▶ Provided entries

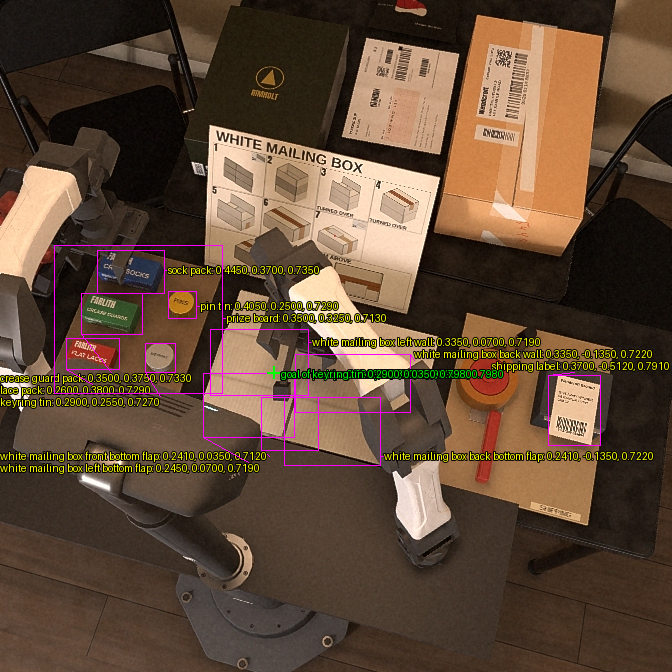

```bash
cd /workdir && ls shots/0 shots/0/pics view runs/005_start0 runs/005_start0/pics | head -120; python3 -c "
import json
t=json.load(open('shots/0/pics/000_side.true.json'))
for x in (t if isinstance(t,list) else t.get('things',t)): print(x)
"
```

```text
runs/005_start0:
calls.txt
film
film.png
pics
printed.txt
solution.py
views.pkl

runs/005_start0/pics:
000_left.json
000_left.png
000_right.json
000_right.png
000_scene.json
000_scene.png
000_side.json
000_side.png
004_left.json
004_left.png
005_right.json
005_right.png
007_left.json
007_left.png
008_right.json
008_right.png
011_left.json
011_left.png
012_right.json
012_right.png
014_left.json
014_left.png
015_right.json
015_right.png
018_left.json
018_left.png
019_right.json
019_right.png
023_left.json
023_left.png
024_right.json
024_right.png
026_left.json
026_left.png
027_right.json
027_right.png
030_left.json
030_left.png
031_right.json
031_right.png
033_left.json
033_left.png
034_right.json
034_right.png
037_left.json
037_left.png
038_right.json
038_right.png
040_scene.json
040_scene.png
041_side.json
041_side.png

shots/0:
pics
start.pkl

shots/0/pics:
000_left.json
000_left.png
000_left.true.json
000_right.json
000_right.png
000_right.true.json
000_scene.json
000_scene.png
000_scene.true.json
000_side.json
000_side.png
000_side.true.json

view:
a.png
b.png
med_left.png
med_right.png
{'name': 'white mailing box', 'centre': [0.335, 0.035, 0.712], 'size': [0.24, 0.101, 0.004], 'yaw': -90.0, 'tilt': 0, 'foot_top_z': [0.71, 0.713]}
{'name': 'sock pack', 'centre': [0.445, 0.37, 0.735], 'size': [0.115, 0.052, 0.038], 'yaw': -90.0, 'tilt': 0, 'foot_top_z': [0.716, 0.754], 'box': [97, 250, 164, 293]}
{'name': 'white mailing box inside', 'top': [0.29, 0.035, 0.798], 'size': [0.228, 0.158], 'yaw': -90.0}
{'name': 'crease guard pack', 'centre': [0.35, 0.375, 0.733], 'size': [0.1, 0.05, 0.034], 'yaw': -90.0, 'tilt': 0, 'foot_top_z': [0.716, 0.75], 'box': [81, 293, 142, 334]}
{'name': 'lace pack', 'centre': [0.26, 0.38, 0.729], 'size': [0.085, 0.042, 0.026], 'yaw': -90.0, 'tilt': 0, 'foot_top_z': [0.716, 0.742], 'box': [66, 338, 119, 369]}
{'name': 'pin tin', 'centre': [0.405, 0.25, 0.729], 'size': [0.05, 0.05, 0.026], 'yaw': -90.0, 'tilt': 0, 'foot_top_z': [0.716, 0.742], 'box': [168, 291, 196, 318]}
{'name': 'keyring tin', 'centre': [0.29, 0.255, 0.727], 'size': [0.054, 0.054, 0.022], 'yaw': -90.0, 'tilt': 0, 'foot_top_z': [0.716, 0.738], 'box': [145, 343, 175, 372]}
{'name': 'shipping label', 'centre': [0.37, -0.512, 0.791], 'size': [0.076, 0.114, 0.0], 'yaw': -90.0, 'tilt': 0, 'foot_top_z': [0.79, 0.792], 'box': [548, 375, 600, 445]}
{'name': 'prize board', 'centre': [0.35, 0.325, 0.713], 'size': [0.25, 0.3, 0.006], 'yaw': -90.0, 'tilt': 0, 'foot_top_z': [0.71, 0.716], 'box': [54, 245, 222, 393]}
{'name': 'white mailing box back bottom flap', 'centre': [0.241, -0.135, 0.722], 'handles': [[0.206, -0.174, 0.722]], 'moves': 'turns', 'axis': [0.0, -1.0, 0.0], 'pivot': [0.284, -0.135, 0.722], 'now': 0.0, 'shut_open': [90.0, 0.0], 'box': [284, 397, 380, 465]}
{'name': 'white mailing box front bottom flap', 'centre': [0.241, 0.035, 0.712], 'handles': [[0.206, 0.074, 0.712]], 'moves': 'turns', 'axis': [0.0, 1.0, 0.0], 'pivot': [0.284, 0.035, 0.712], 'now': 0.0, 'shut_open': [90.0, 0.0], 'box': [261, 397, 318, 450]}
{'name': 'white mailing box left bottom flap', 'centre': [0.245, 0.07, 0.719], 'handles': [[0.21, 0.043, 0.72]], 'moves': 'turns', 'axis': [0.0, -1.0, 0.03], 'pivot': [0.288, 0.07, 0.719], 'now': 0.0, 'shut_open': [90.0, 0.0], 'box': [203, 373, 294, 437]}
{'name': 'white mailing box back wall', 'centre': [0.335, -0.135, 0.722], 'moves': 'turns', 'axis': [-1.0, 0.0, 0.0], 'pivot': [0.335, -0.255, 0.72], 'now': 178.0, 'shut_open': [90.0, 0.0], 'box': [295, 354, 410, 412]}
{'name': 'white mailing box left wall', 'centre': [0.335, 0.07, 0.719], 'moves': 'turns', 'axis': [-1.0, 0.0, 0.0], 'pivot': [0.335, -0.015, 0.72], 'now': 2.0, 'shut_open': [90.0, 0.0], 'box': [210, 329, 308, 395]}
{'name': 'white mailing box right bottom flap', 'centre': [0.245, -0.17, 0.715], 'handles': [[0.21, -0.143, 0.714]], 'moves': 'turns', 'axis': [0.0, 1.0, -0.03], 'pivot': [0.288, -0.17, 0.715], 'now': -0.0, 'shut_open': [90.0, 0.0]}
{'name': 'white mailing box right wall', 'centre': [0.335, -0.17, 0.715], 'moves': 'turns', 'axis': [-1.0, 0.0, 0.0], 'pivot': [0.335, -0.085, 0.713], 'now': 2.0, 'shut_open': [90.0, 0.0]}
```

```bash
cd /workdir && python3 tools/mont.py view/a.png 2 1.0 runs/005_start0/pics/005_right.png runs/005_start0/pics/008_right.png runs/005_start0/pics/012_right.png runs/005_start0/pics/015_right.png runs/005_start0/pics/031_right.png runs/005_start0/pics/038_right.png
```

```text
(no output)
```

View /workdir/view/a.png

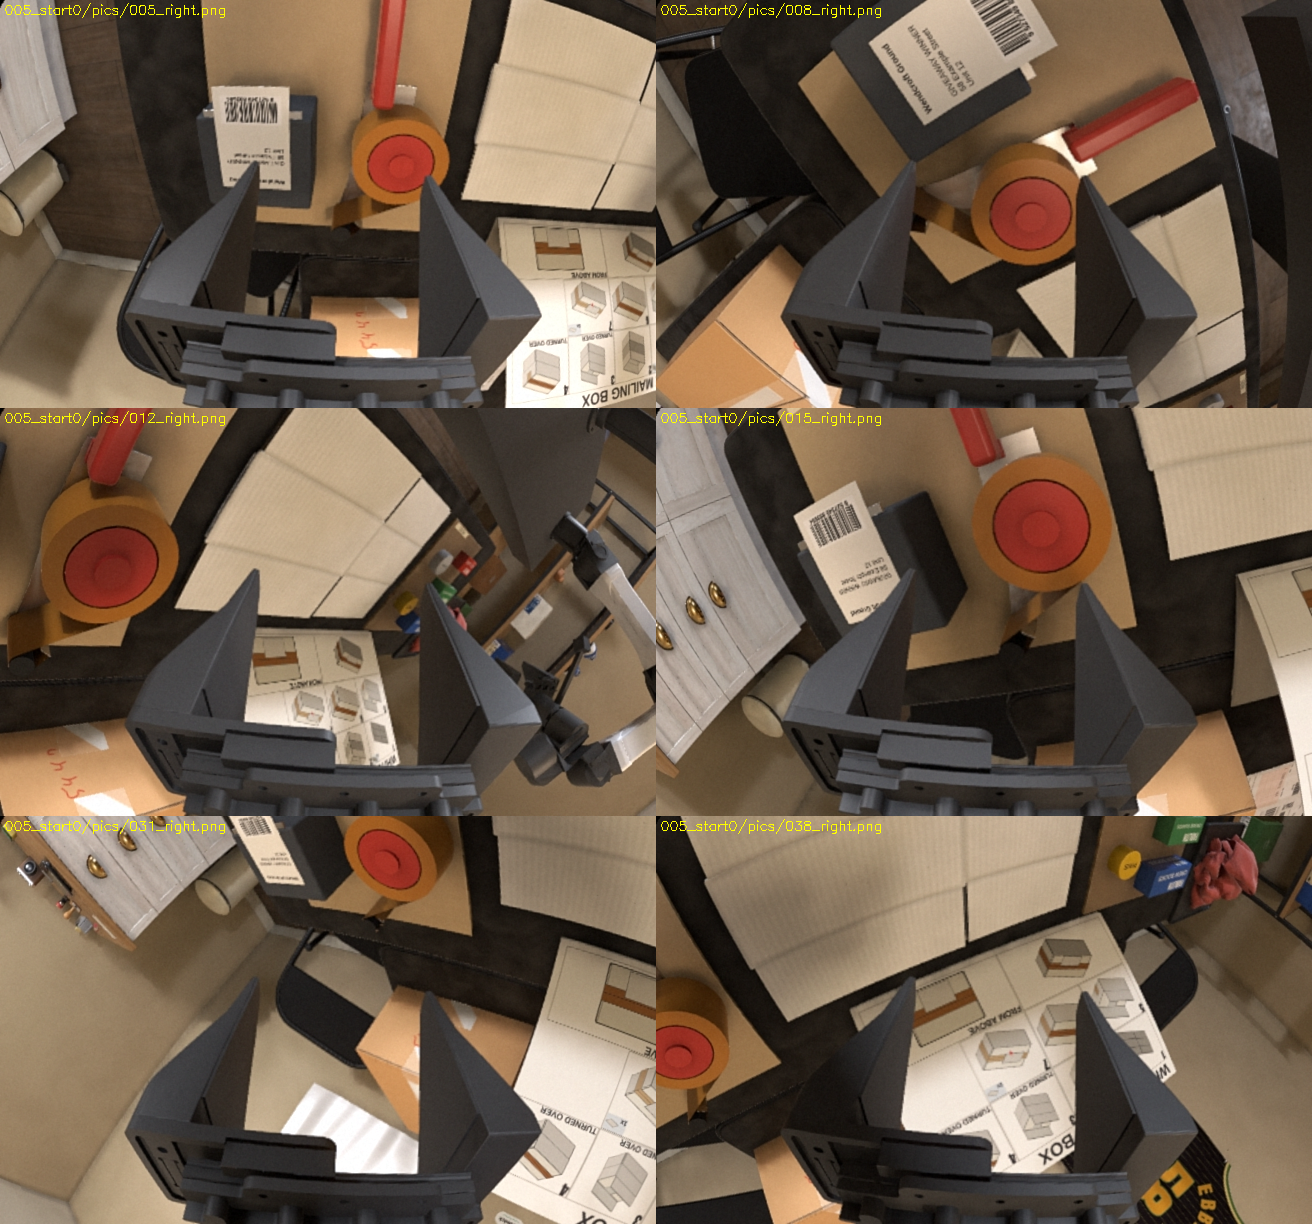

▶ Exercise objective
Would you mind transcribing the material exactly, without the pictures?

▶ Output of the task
```bash
cd /workdir && ls shots/0 shots/0/pics view runs/005_start0 runs/005_start0/pics | head -120; python3 -c "
import json
t=json.load(open('shots/0/pics/000_side.true.json'))
for x in (t if isinstance(t,list) else t.get('things',t)): print(x)
"
```

```text
runs/005_start0:
calls.txt
film
film.png
pics
printed.txt
solution.py
views.pkl

runs/005_start0/pics:
000_left.json
000_left.png
000_right.json
000_right.png
000_scene.json
000_scene.png
000_side.json
000_side.png
004_left.json
004_left.png
005_right.json
005_right.png
007_left.json
007_left.png
008_right.json
008_right.png
011_left.json
011_left.png
012_right.json
012_right.png
014_left.json
014_left.png
015_right.json
015_right.png
018_left.json
018_left.png
019_right.json
019_right.png
023_left.json
023_left.png
024_right.json
024_right.png
026_left.json
026_left.png
027_right.json
027_right.png
030_left.json
030_left.png
031_right.json
031_right.png
033_left.json
033_left.png
034_right.json
034_right.png
037_left.json
037_left.png
038_right.json
038_right.png
040_scene.json
040_scene.png
041_side.json
041_side.png

shots/0:
pics
start.pkl

shots/0/pics:
000_left.json
000_left.png
000_left.true.json
000_right.json
000_right.png
000_right.true.json
000_scene.json
000_scene.png
000_scene.true.json
000_side.json
000_side.png
000_side.true.json

view:
a.png
b.png
med_left.png
med_right.png
{'name': 'white mailing box', 'centre': [0.335, 0.035, 0.712], 'size': [0.24, 0.101, 0.004], 'yaw': -90.0, 'tilt': 0, 'foot_top_z': [0.71, 0.713]}
{'name': 'sock pack', 'centre': [0.445, 0.37, 0.735], 'size': [0.115, 0.052, 0.038], 'yaw': -90.0, 'tilt': 0, 'foot_top_z': [0.716, 0.754], 'box': [97, 250, 164, 293]}
{'name': 'white mailing box inside', 'top': [0.29, 0.035, 0.798], 'size': [0.228, 0.158], 'yaw': -90.0}
{'name': 'crease guard pack', 'centre': [0.35, 0.375, 0.733], 'size': [0.1, 0.05, 0.034], 'yaw': -90.0, 'tilt': 0, 'foot_top_z': [0.716, 0.75], 'box': [81, 293, 142, 334]}
{'name': 'lace pack', 'centre': [0.26, 0.38, 0.729], 'size': [0.085, 0.042, 0.026], 'yaw': -90.0, 'tilt': 0, 'foot_top_z': [0.716, 0.742], 'box': [66, 338, 119, 369]}
{'name': 'pin tin', 'centre': [0.405, 0.25, 0.729], 'size': [0.05, 0.05, 0.026], 'yaw': -90.0, 'tilt': 0, 'foot_top_z': [0.716, 0.742], 'box': [168, 291, 196, 318]}
{'name': 'keyring tin', 'centre': [0.29, 0.255, 0.727], 'size': [0.054, 0.054, 0.022], 'yaw': -90.0, 'tilt': 0, 'foot_top_z': [0.716, 0.738], 'box': [145, 343, 175, 372]}
{'name': 'shipping label', 'centre': [0.37, -0.512, 0.791], 'size': [0.076, 0.114, 0.0], 'yaw': -90.0, 'tilt': 0, 'foot_top_z': [0.79, 0.792], 'box': [548, 375, 600, 445]}
{'name': 'prize board', 'centre': [0.35, 0.325, 0.713], 'size': [0.25, 0.3, 0.006], 'yaw': -90.0, 'tilt': 0, 'foot_top_z': [0.71, 0.716], 'box': [54, 245, 222, 393]}
{'name': 'white mailing box back bottom flap', 'centre': [0.241, -0.135, 0.722], 'handles': [[0.206, -0.174, 0.722]], 'moves': 'turns', 'axis': [0.0, -1.0, 0.0], 'pivot': [0.284, -0.135, 0.722], 'now': 0.0, 'shut_open': [90.0, 0.0], 'box': [284, 397, 380, 465]}
{'name': 'white mailing box front bottom flap', 'centre': [0.241, 0.035, 0.712], 'handles': [[0.206, 0.074, 0.712]], 'moves': 'turns', 'axis': [0.0, 1.0, 0.0], 'pivot': [0.284, 0.035, 0.712], 'now': 0.0, 'shut_open': [90.0, 0.0], 'box': [261, 397, 318, 450]}
{'name': 'white mailing box left bottom flap', 'centre': [0.245, 0.07, 0.719], 'handles': [[0.21, 0.043, 0.72]], 'moves': 'turns', 'axis': [0.0, -1.0, 0.03], 'pivot': [0.288, 0.07, 0.719], 'now': 0.0, 'shut_open': [90.0, 0.0], 'box': [203, 373, 294, 437]}
{'name': 'white mailing box back wall', 'centre': [0.335, -0.135, 0.722], 'moves': 'turns', 'axis': [-1.0, 0.0, 0.0], 'pivot': [0.335, -0.255, 0.72], 'now': 178.0, 'shut_open': [90.0, 0.0], 'box': [295, 354, 410, 412]}
{'name': 'white mailing box left wall', 'centre': [0.335, 0.07, 0.719], 'moves': 'turns', 'axis': [-1.0, 0.0, 0.0], 'pivot': [0.335, -0.015, 0.72], 'now': 2.0, 'shut_open': [90.0, 0.0], 'box': [210, 329, 308, 395]}
{'name': 'white mailing box right bottom flap', 'centre': [0.245, -0.17, 0.715], 'handles': [[0.21, -0.143, 0.714]], 'moves': 'turns', 'axis': [0.0, 1.0, -0.03], 'pivot': [0.288, -0.17, 0.715], 'now': -0.0, 'shut_open': [90.0, 0.0]}
{'name': 'white mailing box right wall', 'centre': [0.335, -0.17, 0.715], 'moves': 'turns', 'axis': [-1.0, 0.0, 0.0], 'pivot': [0.335, -0.085, 0.713], 'now': 2.0, 'shut_open': [90.0, 0.0]}
```

```bash
cd /workdir && python3 tools/mont.py view/a.png 2 1.0 runs/005_start0/pics/005_right.png runs/005_start0/pics/008_right.png runs/005_start0/pics/012_right.png runs/005_start0/pics/015_right.png runs/005_start0/pics/031_right.png runs/005_start0/pics/038_right.png
```

```text
(no output)
```

View /workdir/view/a.png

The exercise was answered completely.